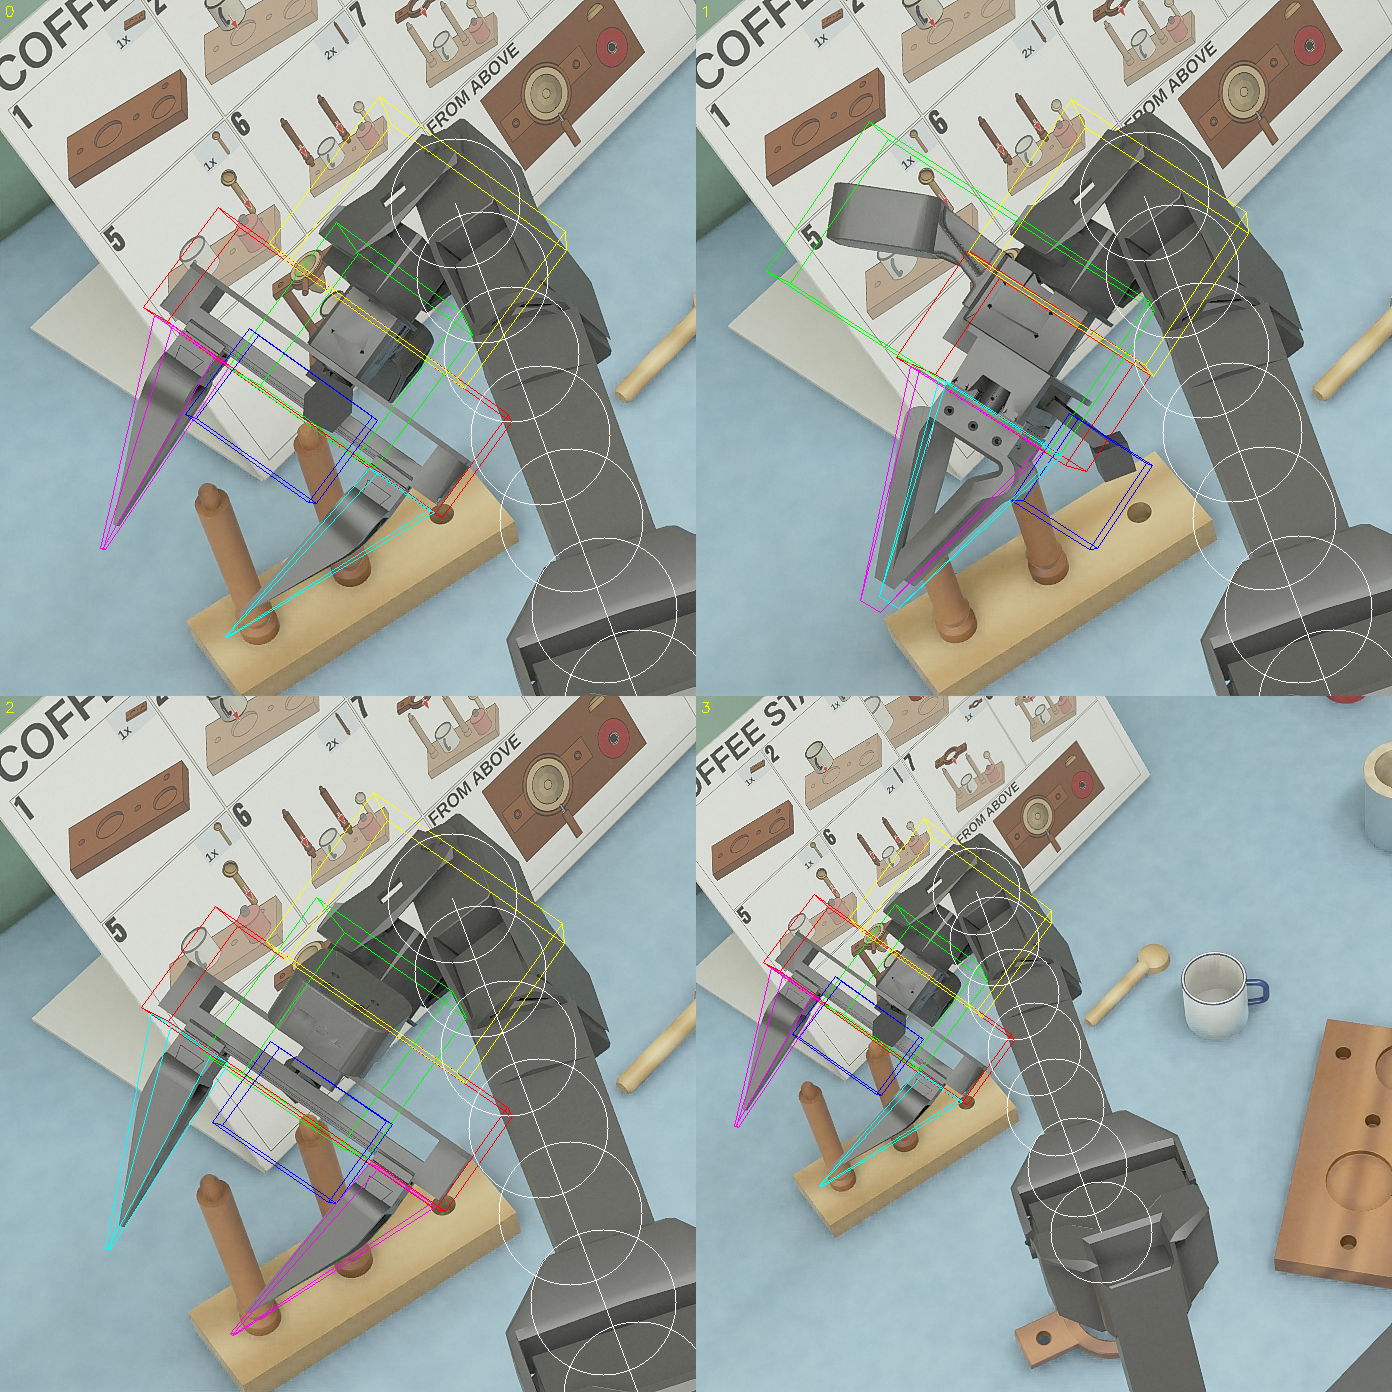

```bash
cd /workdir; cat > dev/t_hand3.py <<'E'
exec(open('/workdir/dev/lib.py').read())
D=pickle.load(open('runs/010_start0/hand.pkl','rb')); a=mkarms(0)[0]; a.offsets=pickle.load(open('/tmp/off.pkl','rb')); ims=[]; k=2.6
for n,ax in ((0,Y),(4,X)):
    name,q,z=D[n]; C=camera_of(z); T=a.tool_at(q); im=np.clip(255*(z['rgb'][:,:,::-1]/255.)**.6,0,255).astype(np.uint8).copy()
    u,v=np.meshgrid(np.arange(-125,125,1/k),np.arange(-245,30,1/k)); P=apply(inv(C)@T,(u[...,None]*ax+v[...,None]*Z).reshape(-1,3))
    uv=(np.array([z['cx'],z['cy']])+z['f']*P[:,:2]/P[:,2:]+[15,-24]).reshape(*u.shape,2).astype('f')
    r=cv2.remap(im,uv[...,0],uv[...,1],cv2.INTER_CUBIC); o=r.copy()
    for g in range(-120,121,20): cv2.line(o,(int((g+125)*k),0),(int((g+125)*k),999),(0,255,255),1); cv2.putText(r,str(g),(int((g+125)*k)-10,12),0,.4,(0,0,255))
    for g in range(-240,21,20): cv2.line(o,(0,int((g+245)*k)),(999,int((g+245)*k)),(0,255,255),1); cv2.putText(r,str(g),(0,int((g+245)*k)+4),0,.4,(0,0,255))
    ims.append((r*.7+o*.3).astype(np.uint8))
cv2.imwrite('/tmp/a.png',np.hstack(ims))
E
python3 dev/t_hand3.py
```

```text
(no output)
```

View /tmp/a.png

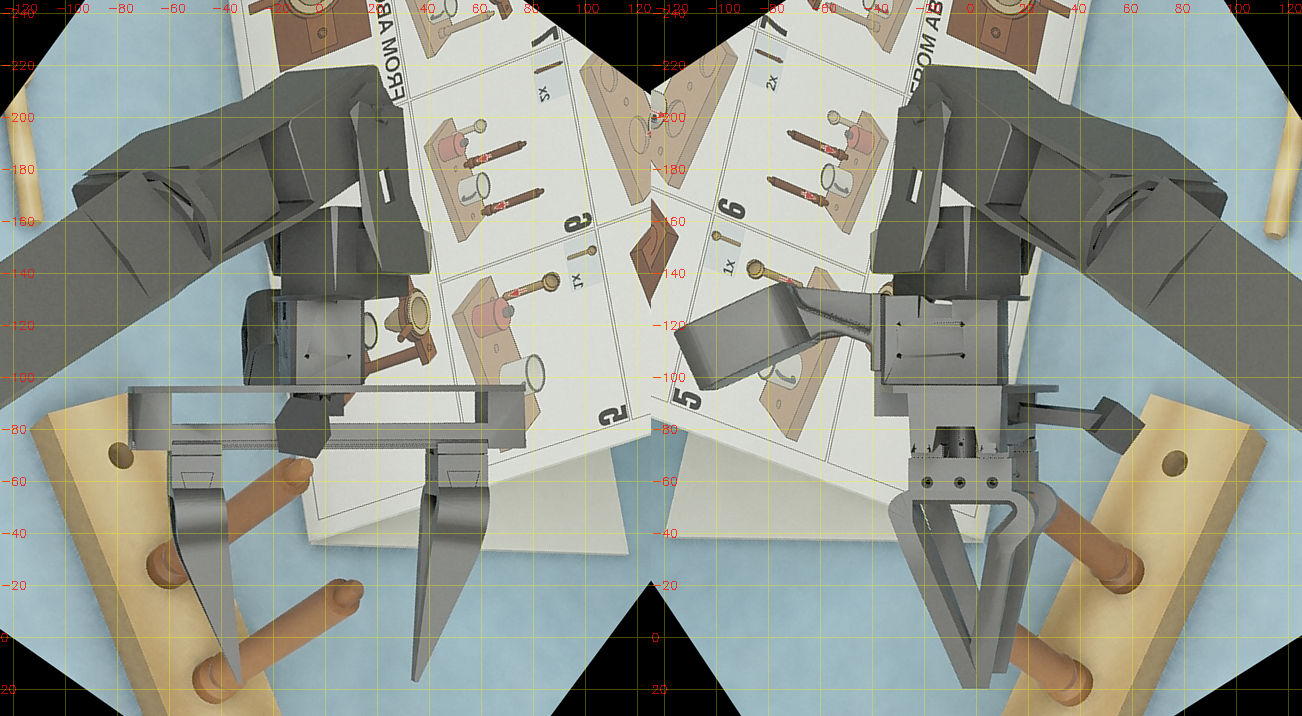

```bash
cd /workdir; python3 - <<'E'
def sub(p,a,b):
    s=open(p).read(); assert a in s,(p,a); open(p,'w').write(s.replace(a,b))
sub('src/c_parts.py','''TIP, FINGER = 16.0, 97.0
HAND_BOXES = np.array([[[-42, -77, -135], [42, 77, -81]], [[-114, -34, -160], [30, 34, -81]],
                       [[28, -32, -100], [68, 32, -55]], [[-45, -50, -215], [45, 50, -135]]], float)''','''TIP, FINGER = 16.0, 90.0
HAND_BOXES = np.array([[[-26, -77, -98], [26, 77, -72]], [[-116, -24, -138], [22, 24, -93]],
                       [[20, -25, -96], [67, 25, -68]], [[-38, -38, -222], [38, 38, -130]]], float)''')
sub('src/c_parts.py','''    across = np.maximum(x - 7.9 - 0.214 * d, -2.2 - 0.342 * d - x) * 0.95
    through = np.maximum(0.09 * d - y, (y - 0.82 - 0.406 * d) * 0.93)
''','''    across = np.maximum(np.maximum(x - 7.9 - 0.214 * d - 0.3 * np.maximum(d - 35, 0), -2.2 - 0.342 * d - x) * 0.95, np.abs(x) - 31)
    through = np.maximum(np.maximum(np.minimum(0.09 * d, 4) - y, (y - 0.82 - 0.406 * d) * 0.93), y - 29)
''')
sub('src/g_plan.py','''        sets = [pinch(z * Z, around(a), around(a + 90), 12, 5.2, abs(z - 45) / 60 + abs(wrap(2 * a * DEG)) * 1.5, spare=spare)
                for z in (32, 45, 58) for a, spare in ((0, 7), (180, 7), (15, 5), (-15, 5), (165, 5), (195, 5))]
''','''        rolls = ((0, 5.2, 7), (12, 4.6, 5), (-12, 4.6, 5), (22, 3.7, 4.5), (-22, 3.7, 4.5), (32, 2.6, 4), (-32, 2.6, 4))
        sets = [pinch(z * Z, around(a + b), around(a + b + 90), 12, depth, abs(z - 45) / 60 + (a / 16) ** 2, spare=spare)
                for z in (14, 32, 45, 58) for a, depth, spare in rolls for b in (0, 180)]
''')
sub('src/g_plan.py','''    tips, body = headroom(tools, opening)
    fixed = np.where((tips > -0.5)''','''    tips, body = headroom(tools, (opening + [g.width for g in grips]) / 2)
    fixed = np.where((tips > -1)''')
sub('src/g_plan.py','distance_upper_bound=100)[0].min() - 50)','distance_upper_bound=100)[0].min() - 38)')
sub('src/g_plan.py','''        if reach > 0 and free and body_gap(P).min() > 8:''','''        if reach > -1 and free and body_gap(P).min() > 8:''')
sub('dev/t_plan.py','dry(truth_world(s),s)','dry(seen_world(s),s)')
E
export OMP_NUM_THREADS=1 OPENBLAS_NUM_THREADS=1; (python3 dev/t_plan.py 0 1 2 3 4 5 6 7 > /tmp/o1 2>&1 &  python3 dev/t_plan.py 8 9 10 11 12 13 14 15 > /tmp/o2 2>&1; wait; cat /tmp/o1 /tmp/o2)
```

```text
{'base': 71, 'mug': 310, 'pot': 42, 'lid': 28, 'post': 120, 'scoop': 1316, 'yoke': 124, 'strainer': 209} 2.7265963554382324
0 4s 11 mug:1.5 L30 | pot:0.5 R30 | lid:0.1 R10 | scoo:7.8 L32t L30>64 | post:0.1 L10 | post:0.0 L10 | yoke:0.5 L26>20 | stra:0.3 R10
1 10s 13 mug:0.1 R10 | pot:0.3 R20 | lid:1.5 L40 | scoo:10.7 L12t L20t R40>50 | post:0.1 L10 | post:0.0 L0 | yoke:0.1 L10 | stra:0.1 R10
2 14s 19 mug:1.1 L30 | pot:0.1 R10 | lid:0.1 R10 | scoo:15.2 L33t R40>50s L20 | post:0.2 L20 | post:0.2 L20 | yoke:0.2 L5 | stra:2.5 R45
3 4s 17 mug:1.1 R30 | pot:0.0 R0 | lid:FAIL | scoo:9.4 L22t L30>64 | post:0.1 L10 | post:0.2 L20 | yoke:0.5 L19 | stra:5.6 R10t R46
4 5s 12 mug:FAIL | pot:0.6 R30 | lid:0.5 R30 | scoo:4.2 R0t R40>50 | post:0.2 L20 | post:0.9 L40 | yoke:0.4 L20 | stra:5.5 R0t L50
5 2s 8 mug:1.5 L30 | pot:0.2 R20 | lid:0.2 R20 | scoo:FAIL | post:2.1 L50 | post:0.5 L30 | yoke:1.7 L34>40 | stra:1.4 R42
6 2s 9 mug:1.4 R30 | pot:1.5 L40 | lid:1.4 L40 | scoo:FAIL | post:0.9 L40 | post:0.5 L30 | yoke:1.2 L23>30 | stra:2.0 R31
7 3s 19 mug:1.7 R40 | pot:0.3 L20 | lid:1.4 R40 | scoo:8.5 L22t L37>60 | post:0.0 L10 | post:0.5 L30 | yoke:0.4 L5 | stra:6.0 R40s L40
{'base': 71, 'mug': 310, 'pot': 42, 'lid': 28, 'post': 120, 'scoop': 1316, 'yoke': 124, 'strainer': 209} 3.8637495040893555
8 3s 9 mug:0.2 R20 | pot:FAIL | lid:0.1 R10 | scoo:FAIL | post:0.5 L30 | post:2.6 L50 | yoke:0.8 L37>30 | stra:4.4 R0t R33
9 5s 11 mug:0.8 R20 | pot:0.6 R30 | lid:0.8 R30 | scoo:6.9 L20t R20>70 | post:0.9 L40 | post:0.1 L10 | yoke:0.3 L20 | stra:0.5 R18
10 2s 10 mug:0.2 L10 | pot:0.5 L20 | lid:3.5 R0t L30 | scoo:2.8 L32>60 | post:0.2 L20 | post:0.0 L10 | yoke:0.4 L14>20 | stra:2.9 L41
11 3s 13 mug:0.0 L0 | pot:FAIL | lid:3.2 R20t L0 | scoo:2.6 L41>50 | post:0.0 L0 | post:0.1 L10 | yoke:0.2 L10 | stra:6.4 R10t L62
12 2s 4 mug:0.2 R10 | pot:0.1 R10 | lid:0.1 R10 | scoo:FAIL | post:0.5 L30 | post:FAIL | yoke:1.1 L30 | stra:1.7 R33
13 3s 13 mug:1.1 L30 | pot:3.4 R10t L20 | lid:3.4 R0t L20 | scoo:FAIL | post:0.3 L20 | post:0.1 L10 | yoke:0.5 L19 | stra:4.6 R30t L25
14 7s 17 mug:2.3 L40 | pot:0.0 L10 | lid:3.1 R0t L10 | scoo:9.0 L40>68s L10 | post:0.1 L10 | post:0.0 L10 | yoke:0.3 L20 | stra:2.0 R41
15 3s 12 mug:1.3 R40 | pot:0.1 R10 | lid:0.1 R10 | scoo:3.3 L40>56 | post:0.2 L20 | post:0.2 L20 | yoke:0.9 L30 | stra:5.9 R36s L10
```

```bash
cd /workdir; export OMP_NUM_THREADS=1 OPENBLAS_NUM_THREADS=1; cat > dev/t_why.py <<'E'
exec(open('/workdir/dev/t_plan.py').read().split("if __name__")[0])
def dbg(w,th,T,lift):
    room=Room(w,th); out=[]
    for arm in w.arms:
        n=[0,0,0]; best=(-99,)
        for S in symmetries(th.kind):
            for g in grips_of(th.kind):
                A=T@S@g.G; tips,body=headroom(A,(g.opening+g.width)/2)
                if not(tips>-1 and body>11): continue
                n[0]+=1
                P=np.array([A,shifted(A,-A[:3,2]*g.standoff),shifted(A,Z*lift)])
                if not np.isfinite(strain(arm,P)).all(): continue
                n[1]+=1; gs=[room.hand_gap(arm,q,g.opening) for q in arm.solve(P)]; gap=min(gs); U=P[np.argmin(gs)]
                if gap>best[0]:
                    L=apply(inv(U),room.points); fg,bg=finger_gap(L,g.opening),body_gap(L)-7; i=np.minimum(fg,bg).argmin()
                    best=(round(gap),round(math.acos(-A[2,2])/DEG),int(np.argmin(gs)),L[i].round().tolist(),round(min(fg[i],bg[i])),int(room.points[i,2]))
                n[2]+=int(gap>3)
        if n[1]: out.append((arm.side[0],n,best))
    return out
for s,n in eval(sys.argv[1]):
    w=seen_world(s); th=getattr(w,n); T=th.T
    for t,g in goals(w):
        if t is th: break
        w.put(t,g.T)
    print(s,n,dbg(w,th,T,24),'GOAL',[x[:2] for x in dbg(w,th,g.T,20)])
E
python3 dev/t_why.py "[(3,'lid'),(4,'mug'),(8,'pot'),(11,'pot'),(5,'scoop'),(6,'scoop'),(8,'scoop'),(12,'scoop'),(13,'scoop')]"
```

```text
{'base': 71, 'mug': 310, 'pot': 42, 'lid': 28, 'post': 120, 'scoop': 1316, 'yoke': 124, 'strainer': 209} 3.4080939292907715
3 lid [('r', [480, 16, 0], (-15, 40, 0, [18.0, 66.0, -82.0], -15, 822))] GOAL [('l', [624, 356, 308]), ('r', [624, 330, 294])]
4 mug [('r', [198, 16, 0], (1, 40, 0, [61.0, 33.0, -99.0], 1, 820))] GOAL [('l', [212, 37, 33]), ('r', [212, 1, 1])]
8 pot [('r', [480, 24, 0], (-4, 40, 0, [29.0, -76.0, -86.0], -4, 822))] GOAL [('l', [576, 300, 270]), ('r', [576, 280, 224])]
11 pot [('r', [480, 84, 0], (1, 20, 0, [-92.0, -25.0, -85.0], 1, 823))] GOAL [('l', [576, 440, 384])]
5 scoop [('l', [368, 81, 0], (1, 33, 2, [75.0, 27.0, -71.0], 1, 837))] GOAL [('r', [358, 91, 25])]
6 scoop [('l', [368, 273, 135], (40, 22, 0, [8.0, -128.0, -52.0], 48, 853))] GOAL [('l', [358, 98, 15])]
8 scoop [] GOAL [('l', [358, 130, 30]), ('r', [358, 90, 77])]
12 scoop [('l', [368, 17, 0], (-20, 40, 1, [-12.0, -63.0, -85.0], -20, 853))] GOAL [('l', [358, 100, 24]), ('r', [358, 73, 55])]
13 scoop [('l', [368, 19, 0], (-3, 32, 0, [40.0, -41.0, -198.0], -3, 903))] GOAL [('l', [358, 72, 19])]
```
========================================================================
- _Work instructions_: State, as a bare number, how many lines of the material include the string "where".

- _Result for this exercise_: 2